No ships were nearby when the slide hit on Aug. 10, 2025, and no one was hurt. That was the narrow margin that kept the disaster from becoming a mass-casualty event. Just about 12 hours earlier, passengers aboard the Hanse Explorer had been taking selfies and videos of South Sawyer Glacier before the ship left the fjord, underscoring how close the system came to a far more dangerous outcome.

AI-generated illustration
AI-generated illustration

Researchers say the slope was destabilized over time by glacial retreat associated with climate change. The glacier below the slide area had pulled back more than a third of a mile in the two months before failure, while heavy rain and several days of increasing microseismicity added pressure before the collapse. The event also sent seismic waves equal to a magnitude 5.4 earthquake and left behind a long-period seiche that persisted for as long as 36 hours.

The findings sharpen a warning for fjord regions from Alaska to other high-latitude coasts. These landscapes are increasingly exposed as cruise traffic reaches remote glacial bays that are often promoted as safe, scenic escapes. After the Tracy Arm event, some cruise lines began avoiding the fjord, a sign that the risk is already changing travel behavior even without a direct strike on a vessel.

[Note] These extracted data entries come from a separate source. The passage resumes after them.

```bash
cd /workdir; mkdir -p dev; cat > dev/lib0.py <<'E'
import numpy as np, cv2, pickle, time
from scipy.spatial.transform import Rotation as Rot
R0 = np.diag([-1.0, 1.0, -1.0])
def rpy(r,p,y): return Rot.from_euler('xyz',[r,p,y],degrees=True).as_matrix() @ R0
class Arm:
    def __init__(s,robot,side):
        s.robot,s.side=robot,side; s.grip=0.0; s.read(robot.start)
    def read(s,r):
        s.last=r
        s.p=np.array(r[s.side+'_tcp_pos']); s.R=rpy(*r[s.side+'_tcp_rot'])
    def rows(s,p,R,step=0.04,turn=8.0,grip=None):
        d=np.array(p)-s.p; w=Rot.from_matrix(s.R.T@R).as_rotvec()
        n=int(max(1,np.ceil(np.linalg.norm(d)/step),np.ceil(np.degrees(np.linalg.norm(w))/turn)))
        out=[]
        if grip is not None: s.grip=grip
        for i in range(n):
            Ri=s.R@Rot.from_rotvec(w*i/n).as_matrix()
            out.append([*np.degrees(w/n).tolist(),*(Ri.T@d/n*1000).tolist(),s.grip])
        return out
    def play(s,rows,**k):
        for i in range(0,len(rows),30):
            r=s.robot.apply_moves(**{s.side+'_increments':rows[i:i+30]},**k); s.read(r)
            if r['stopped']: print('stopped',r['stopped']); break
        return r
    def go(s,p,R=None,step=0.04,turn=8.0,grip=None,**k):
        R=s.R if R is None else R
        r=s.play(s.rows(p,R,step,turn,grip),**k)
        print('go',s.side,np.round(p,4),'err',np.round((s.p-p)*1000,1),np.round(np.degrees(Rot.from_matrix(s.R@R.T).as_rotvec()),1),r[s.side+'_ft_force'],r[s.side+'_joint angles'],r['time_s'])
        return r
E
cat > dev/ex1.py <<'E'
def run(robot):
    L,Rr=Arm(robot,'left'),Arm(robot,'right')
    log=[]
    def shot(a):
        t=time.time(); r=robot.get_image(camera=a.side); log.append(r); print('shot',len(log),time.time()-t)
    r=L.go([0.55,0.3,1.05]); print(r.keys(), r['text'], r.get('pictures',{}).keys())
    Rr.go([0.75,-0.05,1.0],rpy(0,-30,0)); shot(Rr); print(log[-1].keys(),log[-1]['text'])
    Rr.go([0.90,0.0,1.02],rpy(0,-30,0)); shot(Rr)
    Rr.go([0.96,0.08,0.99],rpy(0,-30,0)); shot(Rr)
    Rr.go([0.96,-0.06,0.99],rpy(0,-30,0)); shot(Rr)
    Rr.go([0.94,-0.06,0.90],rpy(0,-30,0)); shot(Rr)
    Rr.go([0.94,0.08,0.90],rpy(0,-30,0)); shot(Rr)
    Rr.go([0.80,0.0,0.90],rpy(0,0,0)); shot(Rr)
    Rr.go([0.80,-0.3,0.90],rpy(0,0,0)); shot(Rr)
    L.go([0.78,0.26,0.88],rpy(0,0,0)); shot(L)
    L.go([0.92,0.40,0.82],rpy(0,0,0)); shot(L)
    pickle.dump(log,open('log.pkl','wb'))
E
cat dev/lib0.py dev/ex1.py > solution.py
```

Scientists including Dan H. Shugar, Michael E. West, Ezgi Karasözen, Katherine R. Barnhart and Stephen P. Hicks have pointed to a strong case for a landslide monitoring and alert program in Alaska. The Alaska Earthquake Center says the challenge is not just detecting a slide after it happens, but understanding where and when unstable slopes are most likely to fail. In a warming climate, that question now has direct consequences for cruise safety, coastal planning and the warning systems that may decide whether the next near-miss stays near.